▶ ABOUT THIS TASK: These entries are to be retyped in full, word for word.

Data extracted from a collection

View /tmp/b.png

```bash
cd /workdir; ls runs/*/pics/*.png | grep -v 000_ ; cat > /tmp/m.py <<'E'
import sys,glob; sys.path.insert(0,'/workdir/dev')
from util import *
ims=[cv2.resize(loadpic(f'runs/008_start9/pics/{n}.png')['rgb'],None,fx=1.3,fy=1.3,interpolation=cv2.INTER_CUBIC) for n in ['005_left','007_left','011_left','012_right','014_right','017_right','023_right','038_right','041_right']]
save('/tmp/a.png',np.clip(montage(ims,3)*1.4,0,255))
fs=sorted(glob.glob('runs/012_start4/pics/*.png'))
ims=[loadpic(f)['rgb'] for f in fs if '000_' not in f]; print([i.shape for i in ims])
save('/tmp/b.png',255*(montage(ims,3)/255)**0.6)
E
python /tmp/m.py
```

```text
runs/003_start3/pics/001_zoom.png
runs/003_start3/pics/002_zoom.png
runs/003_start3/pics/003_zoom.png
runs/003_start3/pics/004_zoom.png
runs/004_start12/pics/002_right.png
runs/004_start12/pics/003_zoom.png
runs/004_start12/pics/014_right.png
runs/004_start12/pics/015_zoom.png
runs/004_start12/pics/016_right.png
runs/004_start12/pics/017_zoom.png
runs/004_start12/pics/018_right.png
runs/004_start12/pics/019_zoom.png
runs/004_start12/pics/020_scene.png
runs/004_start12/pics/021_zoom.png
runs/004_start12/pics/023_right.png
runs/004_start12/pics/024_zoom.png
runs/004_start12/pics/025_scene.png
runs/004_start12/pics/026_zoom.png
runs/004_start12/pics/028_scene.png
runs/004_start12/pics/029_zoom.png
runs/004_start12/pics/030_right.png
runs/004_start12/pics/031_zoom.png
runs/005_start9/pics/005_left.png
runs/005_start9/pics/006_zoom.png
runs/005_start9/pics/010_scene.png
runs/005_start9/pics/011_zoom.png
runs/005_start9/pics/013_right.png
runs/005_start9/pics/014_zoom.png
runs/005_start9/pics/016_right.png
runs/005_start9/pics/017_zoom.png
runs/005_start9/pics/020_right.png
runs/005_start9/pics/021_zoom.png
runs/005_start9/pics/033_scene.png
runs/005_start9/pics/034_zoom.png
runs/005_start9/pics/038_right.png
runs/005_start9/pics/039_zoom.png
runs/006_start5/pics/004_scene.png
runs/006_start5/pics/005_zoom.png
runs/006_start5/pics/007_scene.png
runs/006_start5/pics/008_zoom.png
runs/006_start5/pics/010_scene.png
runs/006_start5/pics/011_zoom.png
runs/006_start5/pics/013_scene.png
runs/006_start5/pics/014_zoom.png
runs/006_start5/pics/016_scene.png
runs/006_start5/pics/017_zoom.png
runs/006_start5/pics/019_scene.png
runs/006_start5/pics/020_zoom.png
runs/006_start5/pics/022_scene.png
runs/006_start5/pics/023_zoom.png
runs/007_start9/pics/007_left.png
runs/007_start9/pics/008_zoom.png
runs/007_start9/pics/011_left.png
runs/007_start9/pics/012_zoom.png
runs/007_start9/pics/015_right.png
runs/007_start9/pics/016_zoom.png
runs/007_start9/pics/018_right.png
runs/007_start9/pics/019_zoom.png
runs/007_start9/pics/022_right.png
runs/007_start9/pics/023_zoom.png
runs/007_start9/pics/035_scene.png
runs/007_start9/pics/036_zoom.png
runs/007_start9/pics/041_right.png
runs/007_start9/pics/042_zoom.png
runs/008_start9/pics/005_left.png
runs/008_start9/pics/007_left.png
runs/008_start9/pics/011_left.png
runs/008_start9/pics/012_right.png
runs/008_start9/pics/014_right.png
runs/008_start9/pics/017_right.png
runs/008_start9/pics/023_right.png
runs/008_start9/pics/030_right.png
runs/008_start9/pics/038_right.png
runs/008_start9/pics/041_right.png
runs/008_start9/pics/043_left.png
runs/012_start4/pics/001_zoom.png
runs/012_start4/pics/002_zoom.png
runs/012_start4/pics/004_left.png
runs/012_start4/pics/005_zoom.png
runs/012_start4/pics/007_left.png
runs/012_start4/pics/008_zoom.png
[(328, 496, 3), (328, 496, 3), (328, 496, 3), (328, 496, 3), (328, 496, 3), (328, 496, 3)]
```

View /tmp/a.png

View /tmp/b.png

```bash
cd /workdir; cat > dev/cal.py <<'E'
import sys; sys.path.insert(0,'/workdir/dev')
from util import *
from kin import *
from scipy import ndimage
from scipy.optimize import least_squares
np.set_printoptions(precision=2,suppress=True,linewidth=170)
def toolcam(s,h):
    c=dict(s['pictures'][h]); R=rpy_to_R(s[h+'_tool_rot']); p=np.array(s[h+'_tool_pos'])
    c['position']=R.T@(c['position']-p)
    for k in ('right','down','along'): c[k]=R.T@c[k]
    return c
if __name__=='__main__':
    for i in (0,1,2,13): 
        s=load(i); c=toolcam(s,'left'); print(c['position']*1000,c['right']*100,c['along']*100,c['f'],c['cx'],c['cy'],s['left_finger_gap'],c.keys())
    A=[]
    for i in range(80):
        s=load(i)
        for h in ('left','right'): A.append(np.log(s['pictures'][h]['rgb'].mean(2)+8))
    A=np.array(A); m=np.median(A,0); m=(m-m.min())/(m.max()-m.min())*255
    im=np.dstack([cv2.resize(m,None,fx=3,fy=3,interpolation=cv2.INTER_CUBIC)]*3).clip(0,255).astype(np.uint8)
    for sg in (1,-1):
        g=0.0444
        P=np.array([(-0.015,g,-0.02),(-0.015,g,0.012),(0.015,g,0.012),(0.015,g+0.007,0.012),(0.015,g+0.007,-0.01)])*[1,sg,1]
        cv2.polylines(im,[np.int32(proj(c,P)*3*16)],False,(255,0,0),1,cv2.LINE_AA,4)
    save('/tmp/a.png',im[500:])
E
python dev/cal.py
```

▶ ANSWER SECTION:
View /tmp/b.png

```bash
cd /workdir; ls runs/*/pics/*.png | grep -v 000_ ; cat > /tmp/m.py <<'E'
import sys,glob; sys.path.insert(0,'/workdir/dev')
from util import *
ims=[cv2.resize(loadpic(f'runs/008_start9/pics/{n}.png')['rgb'],None,fx=1.3,fy=1.3,interpolation=cv2.INTER_CUBIC) for n in ['005_left','007_left','011_left','012_right','014_right','017_right','023_right','038_right','041_right']]
save('/tmp/a.png',np.clip(montage(ims,3)*1.4,0,255))
fs=sorted(glob.glob('runs/012_start4/pics/*.png'))
ims=[loadpic(f)['rgb'] for f in fs if '000_' not in f]; print([i.shape for i in ims])
save('/tmp/b.png',255*(montage(ims,3)/255)**0.6)
E
python /tmp/m.py
```

```text
runs/003_start3/pics/001_zoom.png
runs/003_start3/pics/002_zoom.png
runs/003_start3/pics/003_zoom.png
runs/003_start3/pics/004_zoom.png
runs/004_start12/pics/002_right.png
runs/004_start12/pics/003_zoom.png
runs/004_start12/pics/014_right.png
runs/004_start12/pics/015_zoom.png
runs/004_start12/pics/016_right.png
runs/004_start12/pics/017_zoom.png
runs/004_start12/pics/018_right.png
runs/004_start12/pics/019_zoom.png
runs/004_start12/pics/020_scene.png
runs/004_start12/pics/021_zoom.png
runs/004_start12/pics/023_right.png
runs/004_start12/pics/024_zoom.png
runs/004_start12/pics/025_scene.png
runs/004_start12/pics/026_zoom.png
runs/004_start12/pics/028_scene.png
runs/004_start12/pics/029_zoom.png
runs/004_start12/pics/030_right.png
runs/004_start12/pics/031_zoom.png
runs/005_start9/pics/005_left.png
runs/005_start9/pics/006_zoom.png
runs/005_start9/pics/010_scene.png
runs/005_start9/pics/011_zoom.png
runs/005_start9/pics/013_right.png
runs/005_start9/pics/014_zoom.png
runs/005_start9/pics/016_right.png
runs/005_start9/pics/017_zoom.png
runs/005_start9/pics/020_right.png
runs/005_start9/pics/021_zoom.png
runs/005_start9/pics/033_scene.png
runs/005_start9/pics/034_zoom.png
runs/005_start9/pics/038_right.png
runs/005_start9/pics/039_zoom.png
runs/006_start5/pics/004_scene.png
runs/006_start5/pics/005_zoom.png
runs/006_start5/pics/007_scene.png
runs/006_start5/pics/008_zoom.png
runs/006_start5/pics/010_scene.png
runs/006_start5/pics/011_zoom.png
runs/006_start5/pics/013_scene.png
runs/006_start5/pics/014_zoom.png
runs/006_start5/pics/016_scene.png
runs/006_start5/pics/017_zoom.png
runs/006_start5/pics/019_scene.png
runs/006_start5/pics/020_zoom.png
runs/006_start5/pics/022_scene.png
runs/006_start5/pics/023_zoom.png
runs/007_start9/pics/007_left.png
runs/007_start9/pics/008_zoom.png
runs/007_start9/pics/011_left.png
runs/007_start9/pics/012_zoom.png
runs/007_start9/pics/015_right.png
runs/007_start9/pics/016_zoom.png
runs/007_start9/pics/018_right.png
runs/007_start9/pics/019_zoom.png
runs/007_start9/pics/022_right.png
runs/007_start9/pics/023_zoom.png
runs/007_start9/pics/035_scene.png
runs/007_start9/pics/036_zoom.png
runs/007_start9/pics/041_right.png
runs/007_start9/pics/042_zoom.png
runs/008_start9/pics/005_left.png
runs/008_start9/pics/007_left.png
runs/008_start9/pics/011_left.png
runs/008_start9/pics/012_right.png
runs/008_start9/pics/014_right.png
runs/008_start9/pics/017_right.png
runs/008_start9/pics/023_right.png
runs/008_start9/pics/030_right.png
runs/008_start9/pics/038_right.png
runs/008_start9/pics/041_right.png
runs/008_start9/pics/043_left.png
runs/012_start4/pics/001_zoom.png
runs/012_start4/pics/002_zoom.png
runs/012_start4/pics/004_left.png
runs/012_start4/pics/005_zoom.png
runs/012_start4/pics/007_left.png
runs/012_start4/pics/008_zoom.png
[(328, 496, 3), (328, 496, 3), (328, 496, 3), (328, 496, 3), (328, 496, 3), (328, 496, 3)]
```

View /tmp/a.png

View /tmp/b.png

```bash
cd /workdir; cat > dev/cal.py <<'E'
import sys; sys.path.insert(0,'/workdir/dev')
from util import *
from kin import *
from scipy import ndimage
from scipy.optimize import least_squares
np.set_printoptions(precision=2,suppress=True,linewidth=170)
def toolcam(s,h):
    c=dict(s['pictures'][h]); R=rpy_to_R(s[h+'_tool_rot']); p=np.array(s[h+'_tool_pos'])
    c['position']=R.T@(c['position']-p)
    for k in ('right','down','along'): c[k]=R.T@c[k]
    return c
if __name__=='__main__':
    for i in (0,1,2,13): 
        s=load(i); c=toolcam(s,'left'); print(c['position']*1000,c['right']*100,c['along']*100,c['f'],c['cx'],c['cy'],s['left_finger_gap'],c.keys())
    A=[]
    for i in range(80):
        s=load(i)
        for h in ('left','right'): A.append(np.log(s['pictures'][h]['rgb'].mean(2)+8))
    A=np.array(A); m=np.median(A,0); m=(m-m.min())/(m.max()-m.min())*255
    im=np.dstack([cv2.resize(m,None,fx=3,fy=3,interpolation=cv2.INTER_CUBIC)]*3).clip(0,255).astype(np.uint8)
    for sg in (1,-1):
        g=0.0444
        P=np.array([(-0.015,g,-0.02),(-0.015,g,0.012),(0.015,g,0.012),(0.015,g+0.007,0.012),(0.015,g+0.007,-0.01)])*[1,sg,1]
        cv2.polylines(im,[np.int32(proj(c,P)*3*16)],False,(255,0,0),1,cv2.LINE_AA,4)
    save('/tmp/a.png',im[500:])
E
python dev/cal.py
```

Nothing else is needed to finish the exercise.